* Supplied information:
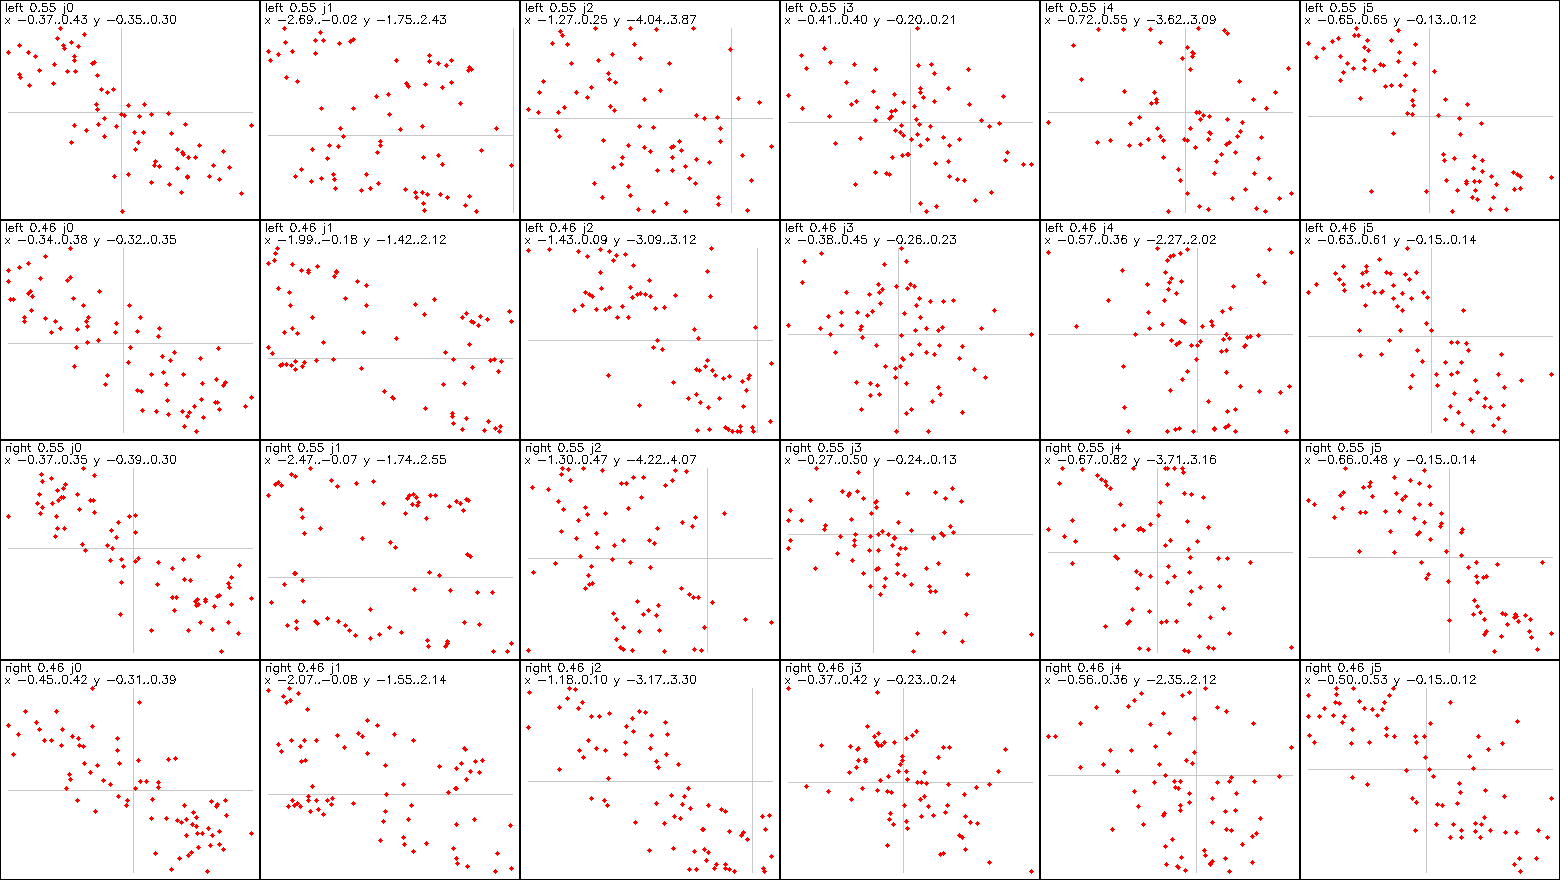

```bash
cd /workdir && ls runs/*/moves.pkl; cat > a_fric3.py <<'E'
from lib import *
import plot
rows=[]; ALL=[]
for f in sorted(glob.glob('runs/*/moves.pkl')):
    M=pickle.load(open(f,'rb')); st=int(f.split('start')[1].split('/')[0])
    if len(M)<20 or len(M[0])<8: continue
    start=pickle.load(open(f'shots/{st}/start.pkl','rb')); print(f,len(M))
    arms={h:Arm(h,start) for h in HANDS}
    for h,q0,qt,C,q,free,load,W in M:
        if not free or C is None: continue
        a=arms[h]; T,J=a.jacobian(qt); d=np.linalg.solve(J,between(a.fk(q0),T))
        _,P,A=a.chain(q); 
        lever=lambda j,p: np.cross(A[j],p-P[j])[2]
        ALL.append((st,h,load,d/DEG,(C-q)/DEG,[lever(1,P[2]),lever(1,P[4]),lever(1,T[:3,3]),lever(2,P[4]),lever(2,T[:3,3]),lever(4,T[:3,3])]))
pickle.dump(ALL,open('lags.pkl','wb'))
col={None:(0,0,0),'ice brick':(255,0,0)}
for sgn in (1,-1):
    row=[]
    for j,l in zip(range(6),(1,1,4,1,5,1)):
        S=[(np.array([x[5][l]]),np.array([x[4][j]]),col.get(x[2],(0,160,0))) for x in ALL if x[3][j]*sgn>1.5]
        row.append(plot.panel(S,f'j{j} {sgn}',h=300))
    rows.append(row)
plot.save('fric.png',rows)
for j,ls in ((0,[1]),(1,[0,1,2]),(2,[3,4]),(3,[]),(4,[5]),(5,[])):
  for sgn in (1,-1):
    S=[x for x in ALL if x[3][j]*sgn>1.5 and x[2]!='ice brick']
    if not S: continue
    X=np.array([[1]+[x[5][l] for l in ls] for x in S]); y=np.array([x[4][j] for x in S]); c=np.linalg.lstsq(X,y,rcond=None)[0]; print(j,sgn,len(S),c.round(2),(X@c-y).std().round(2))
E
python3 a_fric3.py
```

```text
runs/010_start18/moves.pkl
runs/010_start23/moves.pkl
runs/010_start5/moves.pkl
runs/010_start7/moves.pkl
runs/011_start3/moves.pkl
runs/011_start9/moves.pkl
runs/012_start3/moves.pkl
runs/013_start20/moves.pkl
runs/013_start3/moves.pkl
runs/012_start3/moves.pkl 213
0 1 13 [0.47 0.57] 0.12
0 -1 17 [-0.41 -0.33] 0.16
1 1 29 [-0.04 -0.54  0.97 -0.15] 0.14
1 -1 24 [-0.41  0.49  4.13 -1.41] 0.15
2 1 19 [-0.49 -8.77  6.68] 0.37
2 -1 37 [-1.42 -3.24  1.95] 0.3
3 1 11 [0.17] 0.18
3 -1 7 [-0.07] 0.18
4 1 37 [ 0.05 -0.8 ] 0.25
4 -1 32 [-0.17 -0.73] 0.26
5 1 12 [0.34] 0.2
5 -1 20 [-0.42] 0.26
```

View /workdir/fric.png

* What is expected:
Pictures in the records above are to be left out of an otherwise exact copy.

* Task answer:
```bash
cd /workdir && ls runs/*/moves.pkl; cat > a_fric3.py <<'E'
from lib import *
import plot
rows=[]; ALL=[]
for f in sorted(glob.glob('runs/*/moves.pkl')):
    M=pickle.load(open(f,'rb')); st=int(f.split('start')[1].split('/')[0])
    if len(M)<20 or len(M[0])<8: continue
    start=pickle.load(open(f'shots/{st}/start.pkl','rb')); print(f,len(M))
    arms={h:Arm(h,start) for h in HANDS}
    for h,q0,qt,C,q,free,load,W in M:
        if not free or C is None: continue
        a=arms[h]; T,J=a.jacobian(qt); d=np.linalg.solve(J,between(a.fk(q0),T))
        _,P,A=a.chain(q); 
        lever=lambda j,p: np.cross(A[j],p-P[j])[2]
        ALL.append((st,h,load,d/DEG,(C-q)/DEG,[lever(1,P[2]),lever(1,P[4]),lever(1,T[:3,3]),lever(2,P[4]),lever(2,T[:3,3]),lever(4,T[:3,3])]))
pickle.dump(ALL,open('lags.pkl','wb'))
col={None:(0,0,0),'ice brick':(255,0,0)}
for sgn in (1,-1):
    row=[]
    for j,l in zip(range(6),(1,1,4,1,5,1)):
        S=[(np.array([x[5][l]]),np.array([x[4][j]]),col.get(x[2],(0,160,0))) for x in ALL if x[3][j]*sgn>1.5]
        row.append(plot.panel(S,f'j{j} {sgn}',h=300))
    rows.append(row)
plot.save('fric.png',rows)
for j,ls in ((0,[1]),(1,[0,1,2]),(2,[3,4]),(3,[]),(4,[5]),(5,[])):
  for sgn in (1,-1):
    S=[x for x in ALL if x[3][j]*sgn>1.5 and x[2]!='ice brick']
    if not S: continue
    X=np.array([[1]+[x[5][l] for l in ls] for x in S]); y=np.array([x[4][j] for x in S]); c=np.linalg.lstsq(X,y,rcond=None)[0]; print(j,sgn,len(S),c.round(2),(X@c-y).std().round(2))
E
python3 a_fric3.py
```

```text
runs/010_start18/moves.pkl
runs/010_start23/moves.pkl
runs/010_start5/moves.pkl
runs/010_start7/moves.pkl
runs/011_start3/moves.pkl
runs/011_start9/moves.pkl
runs/012_start3/moves.pkl
runs/013_start20/moves.pkl
runs/013_start3/moves.pkl
runs/012_start3/moves.pkl 213
0 1 13 [0.47 0.57] 0.12
0 -1 17 [-0.41 -0.33] 0.16
1 1 29 [-0.04 -0.54  0.97 -0.15] 0.14
1 -1 24 [-0.41  0.49  4.13 -1.41] 0.15
2 1 19 [-0.49 -8.77  6.68] 0.37
2 -1 37 [-1.42 -3.24  1.95] 0.3
3 1 11 [0.17] 0.18
3 -1 7 [-0.07] 0.18
4 1 37 [ 0.05 -0.8 ] 0.25
4 -1 32 [-0.17 -0.73] 0.26
5 1 12 [0.34] 0.2
5 -1 20 [-0.42] 0.26
```

View /workdir/fric.png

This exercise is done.